Friday's Sell-Off Makes Rest Of The Week Look Like a Trap
Over the past 2 days, we've pondered the fate of this week's sideways-to-slightly-stronger trend in the bond market. Would it be the start of a correction that took yields even lower or merely a consolidation that allowed bonds to catch their breath before more selling? With today's weakness in hindsight, "consolidation" seems like too gentle of a word. "Trap" is a better fit--the kind of trap that only a giant talking squid alien can warn you about.
Fed MBS Buying 10am, 11:30am, 1pm
Retail Sales..................... -1.9 vs 0.0 f'cast, 0.2 prev
Industrial Production.......-0.1 vs +0.3 f'cast, 0.7 prev
Consumer Sentiment ......68.8 vs 70.0 f'cast, 70.6 prev
Consumer 1yr inflation.....4.9 vs 4.8 prev
Consumer 5yr inflation.....3.1 vs 2.9 prev
Weaker overnight with some mention of "5 hikes in 2022" from Fed's Waller, but buyers are pushing back in early domestic trading. 10yr up roughly 2bps and MBS down an eighth of a point.

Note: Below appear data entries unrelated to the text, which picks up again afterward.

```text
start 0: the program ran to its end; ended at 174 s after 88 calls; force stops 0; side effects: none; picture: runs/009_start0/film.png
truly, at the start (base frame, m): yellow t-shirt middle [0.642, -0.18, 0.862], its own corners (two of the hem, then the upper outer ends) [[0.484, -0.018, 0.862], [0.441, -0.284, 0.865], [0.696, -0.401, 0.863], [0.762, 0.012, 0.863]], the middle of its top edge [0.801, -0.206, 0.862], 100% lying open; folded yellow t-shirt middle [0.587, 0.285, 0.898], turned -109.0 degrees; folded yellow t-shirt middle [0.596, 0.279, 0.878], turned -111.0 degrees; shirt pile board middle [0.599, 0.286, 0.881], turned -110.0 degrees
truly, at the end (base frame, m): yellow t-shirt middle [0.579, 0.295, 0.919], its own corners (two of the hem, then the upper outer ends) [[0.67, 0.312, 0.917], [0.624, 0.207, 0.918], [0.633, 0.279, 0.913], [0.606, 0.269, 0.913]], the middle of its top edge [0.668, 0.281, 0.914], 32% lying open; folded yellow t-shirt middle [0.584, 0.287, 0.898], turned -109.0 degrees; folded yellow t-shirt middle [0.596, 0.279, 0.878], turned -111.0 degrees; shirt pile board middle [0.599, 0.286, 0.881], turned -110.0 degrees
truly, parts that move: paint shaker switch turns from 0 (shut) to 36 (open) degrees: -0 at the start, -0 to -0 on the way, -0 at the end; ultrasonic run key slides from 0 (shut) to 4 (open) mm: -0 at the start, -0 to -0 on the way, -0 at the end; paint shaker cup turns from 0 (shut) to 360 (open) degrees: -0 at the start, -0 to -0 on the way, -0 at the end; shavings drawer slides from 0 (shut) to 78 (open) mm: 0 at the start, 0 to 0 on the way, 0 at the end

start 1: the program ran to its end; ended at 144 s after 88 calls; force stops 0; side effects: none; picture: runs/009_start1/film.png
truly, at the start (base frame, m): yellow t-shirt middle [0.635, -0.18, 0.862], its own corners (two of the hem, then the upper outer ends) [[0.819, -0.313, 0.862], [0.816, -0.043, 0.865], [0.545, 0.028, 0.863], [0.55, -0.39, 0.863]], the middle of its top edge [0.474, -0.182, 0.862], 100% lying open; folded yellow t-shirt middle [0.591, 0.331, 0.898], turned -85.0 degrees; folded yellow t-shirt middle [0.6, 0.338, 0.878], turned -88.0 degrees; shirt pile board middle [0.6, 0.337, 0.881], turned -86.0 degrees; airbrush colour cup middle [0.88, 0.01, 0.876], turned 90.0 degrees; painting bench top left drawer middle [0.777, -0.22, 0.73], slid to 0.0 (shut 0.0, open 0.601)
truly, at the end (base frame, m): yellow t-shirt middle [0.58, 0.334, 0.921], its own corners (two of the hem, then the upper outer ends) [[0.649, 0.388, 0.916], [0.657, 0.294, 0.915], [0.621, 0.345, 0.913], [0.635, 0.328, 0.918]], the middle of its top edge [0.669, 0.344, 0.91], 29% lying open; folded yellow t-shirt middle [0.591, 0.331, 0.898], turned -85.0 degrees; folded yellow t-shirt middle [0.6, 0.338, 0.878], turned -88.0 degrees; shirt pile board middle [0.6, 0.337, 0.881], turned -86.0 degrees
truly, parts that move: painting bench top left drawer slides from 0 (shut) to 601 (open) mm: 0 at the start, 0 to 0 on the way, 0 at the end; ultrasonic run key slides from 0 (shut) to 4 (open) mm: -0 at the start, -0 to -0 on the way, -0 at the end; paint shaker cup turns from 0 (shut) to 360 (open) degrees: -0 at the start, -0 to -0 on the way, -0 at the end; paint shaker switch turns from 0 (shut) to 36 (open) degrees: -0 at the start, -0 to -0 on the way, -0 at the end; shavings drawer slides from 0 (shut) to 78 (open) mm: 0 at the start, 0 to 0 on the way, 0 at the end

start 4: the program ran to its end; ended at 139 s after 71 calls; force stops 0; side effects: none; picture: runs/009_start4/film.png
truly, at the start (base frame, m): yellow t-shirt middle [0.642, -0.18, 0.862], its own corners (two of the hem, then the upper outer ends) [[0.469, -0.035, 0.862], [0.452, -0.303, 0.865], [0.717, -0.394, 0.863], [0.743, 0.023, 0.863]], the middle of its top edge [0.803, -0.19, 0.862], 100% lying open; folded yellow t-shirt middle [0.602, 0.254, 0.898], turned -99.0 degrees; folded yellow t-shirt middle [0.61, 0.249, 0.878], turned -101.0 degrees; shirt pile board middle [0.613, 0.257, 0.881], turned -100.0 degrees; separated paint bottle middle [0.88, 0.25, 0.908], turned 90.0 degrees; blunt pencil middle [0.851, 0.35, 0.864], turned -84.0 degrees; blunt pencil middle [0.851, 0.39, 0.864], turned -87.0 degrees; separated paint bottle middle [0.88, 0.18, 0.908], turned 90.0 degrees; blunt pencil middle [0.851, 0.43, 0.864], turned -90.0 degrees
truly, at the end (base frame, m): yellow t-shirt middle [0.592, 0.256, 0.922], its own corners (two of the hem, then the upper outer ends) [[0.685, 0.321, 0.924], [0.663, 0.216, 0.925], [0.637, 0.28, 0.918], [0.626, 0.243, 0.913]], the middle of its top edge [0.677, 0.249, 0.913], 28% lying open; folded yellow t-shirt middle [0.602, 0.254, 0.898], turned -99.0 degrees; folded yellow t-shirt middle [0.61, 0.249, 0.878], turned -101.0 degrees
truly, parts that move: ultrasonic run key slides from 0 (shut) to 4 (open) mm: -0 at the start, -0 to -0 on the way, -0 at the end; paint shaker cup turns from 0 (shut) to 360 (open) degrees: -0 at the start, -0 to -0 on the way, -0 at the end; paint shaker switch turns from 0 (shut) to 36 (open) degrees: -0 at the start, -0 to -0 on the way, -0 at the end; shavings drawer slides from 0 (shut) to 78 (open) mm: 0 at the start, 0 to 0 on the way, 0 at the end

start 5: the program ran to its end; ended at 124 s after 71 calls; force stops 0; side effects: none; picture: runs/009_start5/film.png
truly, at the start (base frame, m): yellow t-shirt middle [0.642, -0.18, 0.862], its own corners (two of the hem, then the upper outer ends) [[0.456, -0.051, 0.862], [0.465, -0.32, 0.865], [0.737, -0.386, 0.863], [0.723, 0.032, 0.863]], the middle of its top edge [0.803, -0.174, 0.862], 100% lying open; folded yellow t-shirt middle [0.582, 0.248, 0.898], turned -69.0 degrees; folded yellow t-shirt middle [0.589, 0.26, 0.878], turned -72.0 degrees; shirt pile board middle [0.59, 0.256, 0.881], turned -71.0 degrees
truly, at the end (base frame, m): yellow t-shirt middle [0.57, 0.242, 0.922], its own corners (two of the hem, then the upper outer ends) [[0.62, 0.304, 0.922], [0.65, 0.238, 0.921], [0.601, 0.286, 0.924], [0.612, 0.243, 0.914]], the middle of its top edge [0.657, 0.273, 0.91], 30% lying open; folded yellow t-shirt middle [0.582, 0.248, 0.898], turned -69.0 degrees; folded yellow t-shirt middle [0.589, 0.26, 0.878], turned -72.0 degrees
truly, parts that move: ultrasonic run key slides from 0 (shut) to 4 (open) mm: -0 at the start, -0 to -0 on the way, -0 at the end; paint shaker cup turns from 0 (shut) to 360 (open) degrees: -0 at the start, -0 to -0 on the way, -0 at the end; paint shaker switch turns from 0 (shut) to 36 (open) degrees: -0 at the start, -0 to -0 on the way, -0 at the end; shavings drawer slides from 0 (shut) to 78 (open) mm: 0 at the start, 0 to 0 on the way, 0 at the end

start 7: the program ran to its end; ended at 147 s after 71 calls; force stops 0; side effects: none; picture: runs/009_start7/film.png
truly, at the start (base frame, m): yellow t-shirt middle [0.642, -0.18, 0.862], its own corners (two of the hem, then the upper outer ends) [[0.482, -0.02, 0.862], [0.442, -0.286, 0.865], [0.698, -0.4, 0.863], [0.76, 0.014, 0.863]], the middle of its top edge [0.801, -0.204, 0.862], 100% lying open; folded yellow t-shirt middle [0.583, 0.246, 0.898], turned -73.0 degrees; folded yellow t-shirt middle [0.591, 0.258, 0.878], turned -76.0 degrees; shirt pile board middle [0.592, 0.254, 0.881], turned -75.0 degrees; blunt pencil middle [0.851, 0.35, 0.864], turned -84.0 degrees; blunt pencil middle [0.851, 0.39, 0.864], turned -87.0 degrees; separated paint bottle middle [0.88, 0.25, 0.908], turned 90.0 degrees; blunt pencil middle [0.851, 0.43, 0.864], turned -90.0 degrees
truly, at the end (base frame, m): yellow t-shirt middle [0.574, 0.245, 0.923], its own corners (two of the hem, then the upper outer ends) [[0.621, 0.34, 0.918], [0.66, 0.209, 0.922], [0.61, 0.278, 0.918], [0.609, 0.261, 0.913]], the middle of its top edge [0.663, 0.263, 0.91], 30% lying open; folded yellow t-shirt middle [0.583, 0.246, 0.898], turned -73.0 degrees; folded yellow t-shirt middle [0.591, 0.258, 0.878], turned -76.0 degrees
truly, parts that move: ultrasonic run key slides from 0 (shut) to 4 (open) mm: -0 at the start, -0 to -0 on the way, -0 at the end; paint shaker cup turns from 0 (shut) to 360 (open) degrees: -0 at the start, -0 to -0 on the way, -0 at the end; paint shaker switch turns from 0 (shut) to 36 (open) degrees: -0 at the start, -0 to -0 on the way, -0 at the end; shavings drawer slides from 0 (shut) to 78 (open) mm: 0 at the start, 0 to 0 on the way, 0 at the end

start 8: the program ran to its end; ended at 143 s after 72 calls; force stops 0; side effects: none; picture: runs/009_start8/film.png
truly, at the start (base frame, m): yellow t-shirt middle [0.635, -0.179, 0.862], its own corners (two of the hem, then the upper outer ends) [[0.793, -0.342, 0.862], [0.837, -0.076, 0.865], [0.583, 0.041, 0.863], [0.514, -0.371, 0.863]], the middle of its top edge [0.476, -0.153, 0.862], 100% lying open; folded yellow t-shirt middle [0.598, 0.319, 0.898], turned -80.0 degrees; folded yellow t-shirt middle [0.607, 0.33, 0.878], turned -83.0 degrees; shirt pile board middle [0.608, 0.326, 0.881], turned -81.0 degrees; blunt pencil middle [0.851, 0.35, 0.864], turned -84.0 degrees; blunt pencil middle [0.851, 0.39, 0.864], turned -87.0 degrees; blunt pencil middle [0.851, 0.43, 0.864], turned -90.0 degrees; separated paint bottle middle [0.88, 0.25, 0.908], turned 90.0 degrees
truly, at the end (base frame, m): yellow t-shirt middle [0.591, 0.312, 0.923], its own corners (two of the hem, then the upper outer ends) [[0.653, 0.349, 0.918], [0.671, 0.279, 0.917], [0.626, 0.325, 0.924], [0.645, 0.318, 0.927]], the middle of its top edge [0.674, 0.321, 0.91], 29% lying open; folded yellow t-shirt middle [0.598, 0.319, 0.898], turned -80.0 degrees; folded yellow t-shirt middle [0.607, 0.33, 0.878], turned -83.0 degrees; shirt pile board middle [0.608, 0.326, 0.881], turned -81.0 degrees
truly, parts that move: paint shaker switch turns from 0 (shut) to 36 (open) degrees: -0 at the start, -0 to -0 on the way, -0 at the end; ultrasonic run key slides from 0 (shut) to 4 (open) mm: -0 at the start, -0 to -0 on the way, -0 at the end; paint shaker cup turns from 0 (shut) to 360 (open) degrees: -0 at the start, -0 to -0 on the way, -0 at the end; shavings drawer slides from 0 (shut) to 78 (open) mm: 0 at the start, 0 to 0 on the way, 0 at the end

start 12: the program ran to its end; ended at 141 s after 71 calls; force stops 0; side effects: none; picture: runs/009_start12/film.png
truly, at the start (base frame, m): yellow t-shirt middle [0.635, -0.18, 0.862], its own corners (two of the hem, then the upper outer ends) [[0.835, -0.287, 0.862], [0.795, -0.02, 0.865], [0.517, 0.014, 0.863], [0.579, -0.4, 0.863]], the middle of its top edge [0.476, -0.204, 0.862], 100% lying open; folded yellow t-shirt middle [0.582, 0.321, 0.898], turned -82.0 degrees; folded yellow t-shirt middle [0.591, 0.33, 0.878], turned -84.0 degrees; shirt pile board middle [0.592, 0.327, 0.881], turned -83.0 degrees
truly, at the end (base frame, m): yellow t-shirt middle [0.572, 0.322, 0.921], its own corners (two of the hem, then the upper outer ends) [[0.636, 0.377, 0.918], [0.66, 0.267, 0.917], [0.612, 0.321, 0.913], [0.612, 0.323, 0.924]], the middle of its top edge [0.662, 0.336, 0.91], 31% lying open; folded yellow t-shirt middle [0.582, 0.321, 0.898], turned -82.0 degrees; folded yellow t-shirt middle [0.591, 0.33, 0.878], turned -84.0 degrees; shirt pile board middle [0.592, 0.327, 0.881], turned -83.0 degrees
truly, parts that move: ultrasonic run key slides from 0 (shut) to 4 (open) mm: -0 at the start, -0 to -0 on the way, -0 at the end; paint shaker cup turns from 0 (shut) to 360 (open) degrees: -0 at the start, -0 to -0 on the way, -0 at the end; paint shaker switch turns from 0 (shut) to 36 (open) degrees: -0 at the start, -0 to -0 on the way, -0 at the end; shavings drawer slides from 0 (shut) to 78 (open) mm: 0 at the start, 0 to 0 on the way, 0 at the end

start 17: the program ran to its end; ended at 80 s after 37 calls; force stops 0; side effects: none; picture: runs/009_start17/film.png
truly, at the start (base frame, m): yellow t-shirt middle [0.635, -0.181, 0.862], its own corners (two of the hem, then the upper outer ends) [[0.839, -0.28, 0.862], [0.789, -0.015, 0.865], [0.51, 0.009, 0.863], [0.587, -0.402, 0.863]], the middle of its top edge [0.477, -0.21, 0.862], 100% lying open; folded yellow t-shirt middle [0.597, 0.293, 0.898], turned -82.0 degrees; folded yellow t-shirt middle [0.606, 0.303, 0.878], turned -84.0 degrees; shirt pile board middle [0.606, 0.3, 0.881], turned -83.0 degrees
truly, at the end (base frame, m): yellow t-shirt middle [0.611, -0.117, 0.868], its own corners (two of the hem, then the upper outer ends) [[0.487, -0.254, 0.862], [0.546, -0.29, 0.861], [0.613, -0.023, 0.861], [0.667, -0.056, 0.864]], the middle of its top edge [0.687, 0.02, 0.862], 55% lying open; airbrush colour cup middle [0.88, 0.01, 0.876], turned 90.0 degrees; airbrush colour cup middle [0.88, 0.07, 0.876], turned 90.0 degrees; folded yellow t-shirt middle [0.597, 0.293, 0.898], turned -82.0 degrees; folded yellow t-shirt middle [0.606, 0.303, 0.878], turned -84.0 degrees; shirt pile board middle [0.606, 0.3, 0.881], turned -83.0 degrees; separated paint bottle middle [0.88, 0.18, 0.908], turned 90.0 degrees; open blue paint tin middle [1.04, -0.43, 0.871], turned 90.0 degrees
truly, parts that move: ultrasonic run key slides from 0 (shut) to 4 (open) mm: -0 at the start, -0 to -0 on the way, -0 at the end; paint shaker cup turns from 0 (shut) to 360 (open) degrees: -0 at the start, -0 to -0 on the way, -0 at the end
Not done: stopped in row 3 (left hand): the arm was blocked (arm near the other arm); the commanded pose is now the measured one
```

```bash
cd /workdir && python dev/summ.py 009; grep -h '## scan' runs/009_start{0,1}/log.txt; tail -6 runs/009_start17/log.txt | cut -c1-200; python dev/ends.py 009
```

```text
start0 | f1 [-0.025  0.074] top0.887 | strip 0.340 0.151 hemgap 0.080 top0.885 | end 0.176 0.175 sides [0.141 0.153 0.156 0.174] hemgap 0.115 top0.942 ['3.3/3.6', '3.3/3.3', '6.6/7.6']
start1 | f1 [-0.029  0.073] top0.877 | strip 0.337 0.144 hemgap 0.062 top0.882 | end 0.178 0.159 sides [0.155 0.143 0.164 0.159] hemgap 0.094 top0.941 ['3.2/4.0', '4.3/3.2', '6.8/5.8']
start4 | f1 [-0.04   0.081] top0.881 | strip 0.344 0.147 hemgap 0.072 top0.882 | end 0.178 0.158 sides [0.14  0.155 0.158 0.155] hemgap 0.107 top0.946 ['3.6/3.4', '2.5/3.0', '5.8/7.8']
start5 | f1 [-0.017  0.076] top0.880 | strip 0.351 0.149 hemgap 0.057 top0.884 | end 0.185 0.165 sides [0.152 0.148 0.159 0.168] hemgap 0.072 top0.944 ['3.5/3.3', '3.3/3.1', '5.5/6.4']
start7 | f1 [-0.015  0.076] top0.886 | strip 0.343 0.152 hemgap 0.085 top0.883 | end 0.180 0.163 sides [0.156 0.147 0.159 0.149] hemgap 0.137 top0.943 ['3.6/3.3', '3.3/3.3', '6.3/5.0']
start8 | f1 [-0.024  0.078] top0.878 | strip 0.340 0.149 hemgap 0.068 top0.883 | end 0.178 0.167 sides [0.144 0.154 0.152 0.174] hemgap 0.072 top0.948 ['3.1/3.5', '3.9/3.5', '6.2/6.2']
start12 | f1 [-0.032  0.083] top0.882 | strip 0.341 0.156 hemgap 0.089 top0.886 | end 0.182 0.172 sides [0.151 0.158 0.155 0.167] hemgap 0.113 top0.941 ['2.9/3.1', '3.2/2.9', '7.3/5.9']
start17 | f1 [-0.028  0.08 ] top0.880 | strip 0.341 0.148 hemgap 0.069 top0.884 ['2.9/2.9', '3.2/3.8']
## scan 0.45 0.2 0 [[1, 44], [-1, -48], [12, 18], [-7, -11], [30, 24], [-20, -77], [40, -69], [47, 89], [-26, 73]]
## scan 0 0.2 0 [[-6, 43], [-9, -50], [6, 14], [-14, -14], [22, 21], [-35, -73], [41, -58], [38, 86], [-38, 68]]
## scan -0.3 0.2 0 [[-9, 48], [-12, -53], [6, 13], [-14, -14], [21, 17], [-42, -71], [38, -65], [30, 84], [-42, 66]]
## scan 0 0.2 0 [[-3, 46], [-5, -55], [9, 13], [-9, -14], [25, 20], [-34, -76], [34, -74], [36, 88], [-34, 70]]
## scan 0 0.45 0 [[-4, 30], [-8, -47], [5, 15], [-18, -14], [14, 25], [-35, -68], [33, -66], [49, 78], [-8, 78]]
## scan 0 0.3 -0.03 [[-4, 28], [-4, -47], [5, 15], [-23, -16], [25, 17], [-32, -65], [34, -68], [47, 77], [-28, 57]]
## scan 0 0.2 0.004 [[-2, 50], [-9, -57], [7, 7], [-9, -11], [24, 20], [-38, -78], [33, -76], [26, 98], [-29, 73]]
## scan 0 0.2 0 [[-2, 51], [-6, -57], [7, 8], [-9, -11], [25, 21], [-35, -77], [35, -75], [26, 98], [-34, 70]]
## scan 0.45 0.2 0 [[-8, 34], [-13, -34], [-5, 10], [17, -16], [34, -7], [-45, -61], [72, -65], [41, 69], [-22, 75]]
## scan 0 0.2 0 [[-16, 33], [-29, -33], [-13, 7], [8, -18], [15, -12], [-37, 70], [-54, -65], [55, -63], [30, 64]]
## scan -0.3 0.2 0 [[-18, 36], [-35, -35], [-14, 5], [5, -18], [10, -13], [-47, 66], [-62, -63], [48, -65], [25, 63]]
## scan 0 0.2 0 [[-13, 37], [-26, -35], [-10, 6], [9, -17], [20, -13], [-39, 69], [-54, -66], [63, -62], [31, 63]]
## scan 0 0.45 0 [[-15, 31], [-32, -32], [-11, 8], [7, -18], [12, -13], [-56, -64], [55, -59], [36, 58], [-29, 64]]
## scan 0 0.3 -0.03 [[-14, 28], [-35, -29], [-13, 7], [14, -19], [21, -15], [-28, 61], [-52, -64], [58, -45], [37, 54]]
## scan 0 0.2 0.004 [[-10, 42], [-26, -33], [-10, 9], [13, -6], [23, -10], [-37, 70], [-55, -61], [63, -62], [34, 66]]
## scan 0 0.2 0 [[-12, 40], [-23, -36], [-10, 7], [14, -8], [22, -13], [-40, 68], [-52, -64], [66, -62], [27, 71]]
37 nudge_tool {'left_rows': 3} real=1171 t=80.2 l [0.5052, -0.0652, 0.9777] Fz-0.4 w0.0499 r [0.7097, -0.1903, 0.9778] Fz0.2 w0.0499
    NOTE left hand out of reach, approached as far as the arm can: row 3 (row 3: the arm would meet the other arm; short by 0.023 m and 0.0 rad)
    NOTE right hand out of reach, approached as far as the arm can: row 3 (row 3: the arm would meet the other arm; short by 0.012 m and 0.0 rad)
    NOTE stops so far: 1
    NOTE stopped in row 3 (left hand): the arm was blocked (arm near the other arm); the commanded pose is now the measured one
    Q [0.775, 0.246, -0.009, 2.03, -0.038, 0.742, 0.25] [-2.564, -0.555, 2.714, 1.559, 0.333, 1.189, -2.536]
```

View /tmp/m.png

Some relatively abrupt weakness for MBS with 2.5 coupons down a quick 7 ticks (.22) and 3.0 coupons down 6 ticks (.19) from intraday highs. 10yr up 4bps at 1.742. Technical rejection of 1.70%
Additional weakness heading into PM hours. Yields at highest levels with 10yr up 6.2bps at 1.763. MBS in line with lows (3.0 coupons) or at new lows (2.5 coupons).
Weakest levels of the day. 10yr up 7.4 bps at .775 and MBS down 3/8ths in 3.0 coupons. No new motivations. Just the slow burn.